Mark van Tongele (Belgium / writes in Dutch)
1956
Born in the Flanders area of Belgium, Mark von Tongele made his publishing debut in the mid- 1980s in several literary magazines. His central themes included sun, light, and language, which came to structure his poetry as a whole.
In his second volume, Vaderlatingen (1997), von Tongele focuses on oppositions in an attempt to reconcile issues of life and death. Life and death become, however, are only part of the many oppositions—including darkness and light, the past and the future—upon which the poet centers his concerns.
His next volume moves more in the direction of the life forces, dispelling, as critic Yves T'Sjoen describes it, the gloom of the previous volume. Here von Tongele moves to an increasingly vitalist stance that continues his following volumes, Taalwaterval (2003) and Luchthonger(2004).
As T'Sjoen summarizes von Tongele's work (translation by David Colmer):
Van Tongele’s poetry doesn’t just dynamite conventional language; with its inventive word choice, rich palette of linguistic and stylistic registers, highly conscious deployment of metre and rhyme, accelerations and decelerations, images and formal idiosyncrasies, it dynamises language by continually creating its own highly individual linguistic reality. It really is time – another key word in these poems – for these explorations of language and life to reach and enchant a wider audience. Inviting the reader to plunge into that linguistic universe.
BOOKS OF POETRY
Zij gedichten (Ghent: Poëziecentrum, 1994); Vaderlatinge (Tielt: Lannoo, 1997); Lopend licht (Tielt: Lannoo, 2001); Ochtendrood en co (Tielt: Lannoo, 2002); Taalwaterval (Tielt: Lannoo, 2003); Luchthonger (Tielt: Lannoo, 2004); Gedichten (Tielt/Amsterdam: Lannoo/Atlas, 2005); Met de plezierboot mee (Amsterdam: Atlas, 2007): Lichtspraak (Amsterdam: Atlas, 2008)
Dance with Me
Look at me embody
me keep me under control
color my lenses black
kick me destroy me
don’t leave me cold
tear the plate from my
breast don’t be scared
of my skin smell
my sweat long for me
kiss me without lips lust lick
my metal tongue
clean clear the grind
from my joints send the blood
singing through my veins make me happen turn
me into a god make me shine.
—Translated from the Dutch by David Colmer
(from Gedicten, 2005)
For a reading of the poem above by the author in Dutch, click below
http://www.youtube.com/watch?v=AwcLpmZQPG0&feature=related
Snow-blind
Wrapped in a flurry of snow on the beach,
I am caught in hell's waiting room,
reduced to an amalgam of dread and desire,
listening to the peace of the sea that surrounds me,
as if she knows nothing of the monsters
that belabour the light in her calm swell.
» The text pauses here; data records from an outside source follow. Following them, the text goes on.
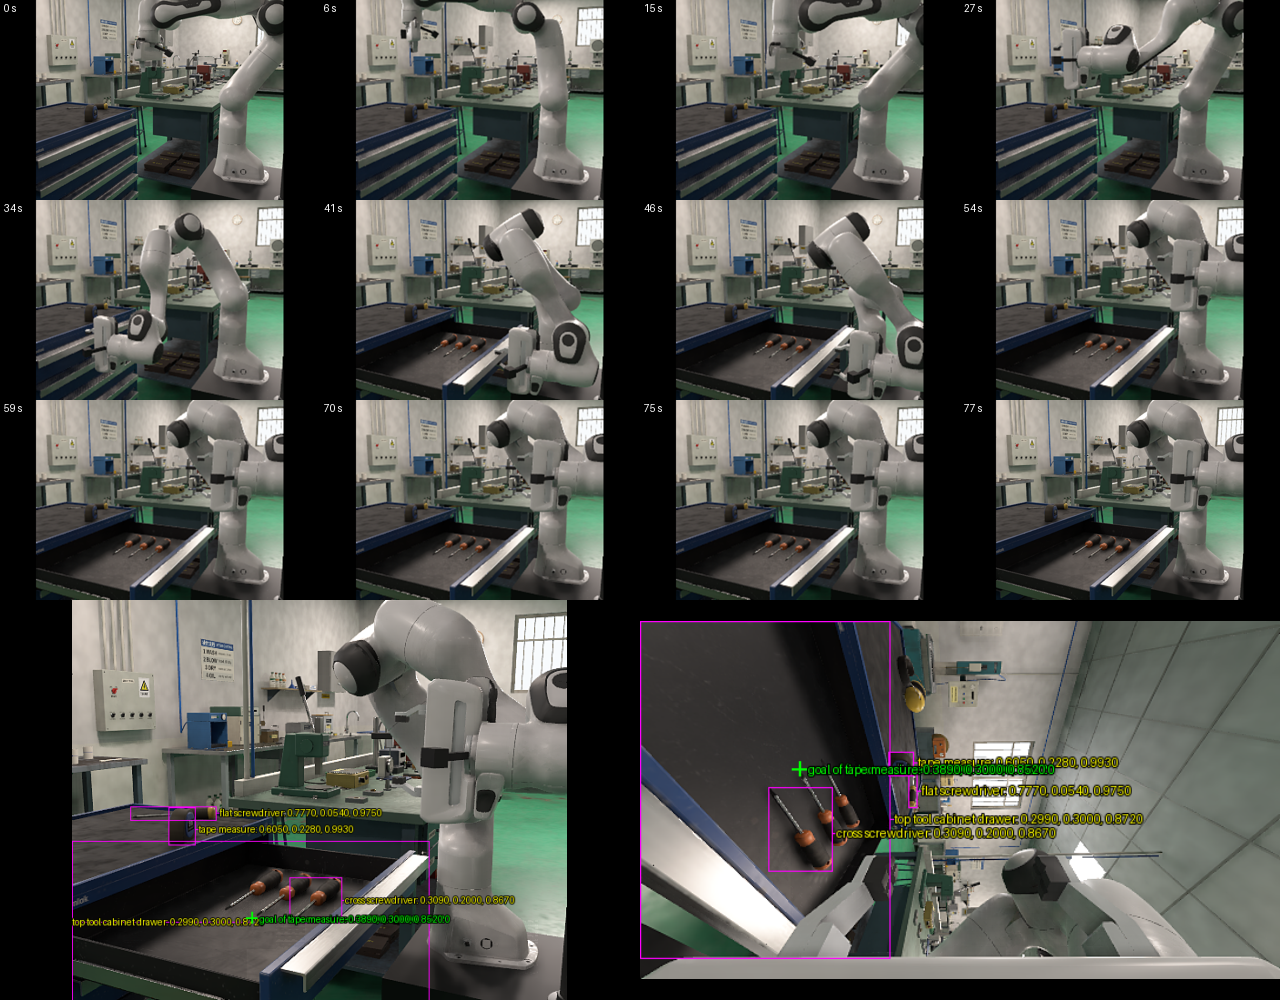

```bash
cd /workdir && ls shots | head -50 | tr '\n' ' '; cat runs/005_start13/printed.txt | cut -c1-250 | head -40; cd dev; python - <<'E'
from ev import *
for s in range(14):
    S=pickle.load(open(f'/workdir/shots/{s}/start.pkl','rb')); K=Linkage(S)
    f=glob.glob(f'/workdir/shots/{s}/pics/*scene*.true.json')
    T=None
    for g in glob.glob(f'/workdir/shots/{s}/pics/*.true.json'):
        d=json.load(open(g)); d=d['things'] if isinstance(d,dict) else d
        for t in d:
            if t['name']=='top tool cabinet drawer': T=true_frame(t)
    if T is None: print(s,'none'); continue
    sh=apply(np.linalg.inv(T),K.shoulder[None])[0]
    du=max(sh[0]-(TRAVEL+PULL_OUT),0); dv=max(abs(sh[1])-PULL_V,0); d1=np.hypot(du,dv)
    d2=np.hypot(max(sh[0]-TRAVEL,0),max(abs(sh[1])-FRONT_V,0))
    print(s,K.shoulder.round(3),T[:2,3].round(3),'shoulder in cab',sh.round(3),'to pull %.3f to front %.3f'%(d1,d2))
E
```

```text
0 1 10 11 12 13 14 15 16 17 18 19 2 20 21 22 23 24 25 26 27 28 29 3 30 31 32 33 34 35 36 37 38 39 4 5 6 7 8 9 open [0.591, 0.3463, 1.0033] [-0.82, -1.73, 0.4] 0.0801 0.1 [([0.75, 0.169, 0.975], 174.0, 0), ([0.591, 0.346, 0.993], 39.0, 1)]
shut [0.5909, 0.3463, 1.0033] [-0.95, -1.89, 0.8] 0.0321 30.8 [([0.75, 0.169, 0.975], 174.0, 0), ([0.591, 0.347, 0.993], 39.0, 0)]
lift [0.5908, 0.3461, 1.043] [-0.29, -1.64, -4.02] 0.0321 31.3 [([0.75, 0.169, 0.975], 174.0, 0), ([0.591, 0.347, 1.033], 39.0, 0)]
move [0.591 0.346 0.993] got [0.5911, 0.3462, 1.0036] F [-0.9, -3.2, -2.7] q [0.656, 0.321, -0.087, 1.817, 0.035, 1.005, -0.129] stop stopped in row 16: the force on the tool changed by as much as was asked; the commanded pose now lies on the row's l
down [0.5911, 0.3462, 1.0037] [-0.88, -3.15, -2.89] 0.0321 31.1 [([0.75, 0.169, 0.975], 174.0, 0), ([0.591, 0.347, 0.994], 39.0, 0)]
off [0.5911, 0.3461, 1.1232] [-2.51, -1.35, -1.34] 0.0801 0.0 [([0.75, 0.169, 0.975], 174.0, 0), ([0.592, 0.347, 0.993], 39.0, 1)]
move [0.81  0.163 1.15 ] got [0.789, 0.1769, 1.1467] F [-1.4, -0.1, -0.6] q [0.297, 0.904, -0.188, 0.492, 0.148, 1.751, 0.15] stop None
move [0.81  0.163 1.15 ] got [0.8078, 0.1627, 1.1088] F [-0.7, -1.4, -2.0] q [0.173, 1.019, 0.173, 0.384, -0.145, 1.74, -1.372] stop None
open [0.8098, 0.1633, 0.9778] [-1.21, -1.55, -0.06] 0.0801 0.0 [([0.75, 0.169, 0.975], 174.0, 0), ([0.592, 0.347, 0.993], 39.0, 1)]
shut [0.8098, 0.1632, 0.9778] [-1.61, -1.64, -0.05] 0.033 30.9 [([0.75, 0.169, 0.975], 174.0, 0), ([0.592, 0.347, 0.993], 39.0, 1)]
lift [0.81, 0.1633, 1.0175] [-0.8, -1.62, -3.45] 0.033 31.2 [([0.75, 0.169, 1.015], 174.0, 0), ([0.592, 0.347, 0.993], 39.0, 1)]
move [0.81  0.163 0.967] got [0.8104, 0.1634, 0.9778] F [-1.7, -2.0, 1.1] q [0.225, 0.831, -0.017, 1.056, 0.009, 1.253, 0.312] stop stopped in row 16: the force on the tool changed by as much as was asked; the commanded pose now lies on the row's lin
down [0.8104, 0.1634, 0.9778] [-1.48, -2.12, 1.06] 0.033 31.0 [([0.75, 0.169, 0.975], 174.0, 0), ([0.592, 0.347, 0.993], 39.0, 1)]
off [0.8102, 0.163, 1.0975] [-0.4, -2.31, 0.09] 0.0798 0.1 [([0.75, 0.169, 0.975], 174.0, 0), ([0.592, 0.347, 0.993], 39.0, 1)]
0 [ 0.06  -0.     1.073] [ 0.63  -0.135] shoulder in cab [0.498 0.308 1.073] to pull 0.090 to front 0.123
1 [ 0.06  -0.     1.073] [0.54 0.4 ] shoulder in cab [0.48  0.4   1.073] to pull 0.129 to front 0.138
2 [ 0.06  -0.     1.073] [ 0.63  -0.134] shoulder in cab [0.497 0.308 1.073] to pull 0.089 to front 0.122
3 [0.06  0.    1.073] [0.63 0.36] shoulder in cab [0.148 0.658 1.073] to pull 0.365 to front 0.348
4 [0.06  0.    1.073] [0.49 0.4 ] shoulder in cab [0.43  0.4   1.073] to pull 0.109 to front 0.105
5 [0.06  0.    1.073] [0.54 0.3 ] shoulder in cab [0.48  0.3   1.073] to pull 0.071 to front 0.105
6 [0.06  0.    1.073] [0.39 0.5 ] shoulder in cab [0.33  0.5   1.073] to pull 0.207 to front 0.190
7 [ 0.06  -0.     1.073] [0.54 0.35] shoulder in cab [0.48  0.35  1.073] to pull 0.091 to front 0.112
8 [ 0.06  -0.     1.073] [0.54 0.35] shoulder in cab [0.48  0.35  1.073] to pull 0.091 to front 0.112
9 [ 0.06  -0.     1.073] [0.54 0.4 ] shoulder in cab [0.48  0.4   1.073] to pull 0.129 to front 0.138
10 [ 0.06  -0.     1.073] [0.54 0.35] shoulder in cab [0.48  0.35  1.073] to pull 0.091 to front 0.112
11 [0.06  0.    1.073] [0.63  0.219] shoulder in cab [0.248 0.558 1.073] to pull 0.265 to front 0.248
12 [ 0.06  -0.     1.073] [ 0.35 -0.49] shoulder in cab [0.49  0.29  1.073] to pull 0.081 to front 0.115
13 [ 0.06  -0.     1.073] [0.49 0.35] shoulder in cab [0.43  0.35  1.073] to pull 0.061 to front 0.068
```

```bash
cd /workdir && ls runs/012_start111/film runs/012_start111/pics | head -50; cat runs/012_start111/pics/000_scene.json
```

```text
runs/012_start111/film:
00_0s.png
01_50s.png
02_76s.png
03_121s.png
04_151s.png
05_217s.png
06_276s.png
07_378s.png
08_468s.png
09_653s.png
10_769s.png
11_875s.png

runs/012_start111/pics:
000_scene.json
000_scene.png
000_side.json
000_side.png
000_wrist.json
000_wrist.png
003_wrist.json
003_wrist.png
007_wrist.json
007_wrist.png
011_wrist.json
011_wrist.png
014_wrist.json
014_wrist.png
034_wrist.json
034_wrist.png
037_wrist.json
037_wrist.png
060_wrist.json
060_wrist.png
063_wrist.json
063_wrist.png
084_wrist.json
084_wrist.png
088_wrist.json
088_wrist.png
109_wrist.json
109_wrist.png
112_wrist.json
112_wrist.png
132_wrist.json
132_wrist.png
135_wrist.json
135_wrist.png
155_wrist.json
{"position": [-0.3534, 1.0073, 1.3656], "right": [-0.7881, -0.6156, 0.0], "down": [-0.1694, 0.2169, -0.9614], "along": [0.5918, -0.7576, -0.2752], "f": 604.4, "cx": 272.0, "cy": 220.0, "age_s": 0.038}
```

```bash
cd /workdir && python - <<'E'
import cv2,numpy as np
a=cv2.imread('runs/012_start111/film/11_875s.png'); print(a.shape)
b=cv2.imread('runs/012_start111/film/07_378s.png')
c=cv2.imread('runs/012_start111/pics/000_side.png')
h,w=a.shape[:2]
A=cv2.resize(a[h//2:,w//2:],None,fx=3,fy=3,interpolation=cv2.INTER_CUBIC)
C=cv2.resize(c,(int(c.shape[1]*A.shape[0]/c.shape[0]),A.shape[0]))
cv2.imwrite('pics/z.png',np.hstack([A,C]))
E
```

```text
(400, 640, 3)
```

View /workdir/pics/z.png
I'd love to grin and yell: one two three heave ho!
—Translated from the Dutch by David Colmer
(from Met de plezierboot mee, 2007)
Ideas about Dying
Do I get my hands on the key to time? will
I become a ray of light bent by gravity
on its way to the ultimate wormhole, a black hole
that sucks me in and emits me on the other side,
bright and moving in one straight line? will a
dazzling radiance take place within me,
illuminating me as an encyclopaedic revelation
elevating me indisputably to a place by the sun?
will I drift like a black dot on the face of chance?
do I become an eternal reflection in a dead future?
a ring of memory playing for all eternity?
a longitudinal vibration? a surface smear?
will I flow into nothingness like ink on a blotter?
—Translated from the Dutch by David Colmer
(from Gedicten, 2005)
At Her Grave
I went down on my knees to lay a rose below the photo
on her stone. The carefree sun shone on my back.
A sail's breadth of azure that chiselled my moment
in the marble and the realization that she was gone forever.
The ground under my feet shimmered with memories.
Wading together in the froth of the sea.
I heard her singing a last lullaby,
and humming along were the shades of the trees.
—Translated from the Dutch by David Colmer
The Therapeutic Mirror
Accept for once that wonderworking exists
and assume that during dream sleep, tonight perhaps,
you will undergo a miraculous visitation: death
falls outside the grace of time. constellations
adopt a different thrum. dawn is riotous in the gulfing
gleam of your most intimate self. look: defrowning
from folded shadows on the floor of your melancholy,
restless hummingbirds of light. like that, you flutter out
from a row of pain trees, hovering in the dead wind,
always ascending in the reborn morning,
always clarifying, beyond all troubles and difficulty.
awakened, will you consider your resurrection?
will you behave accordingly later that day?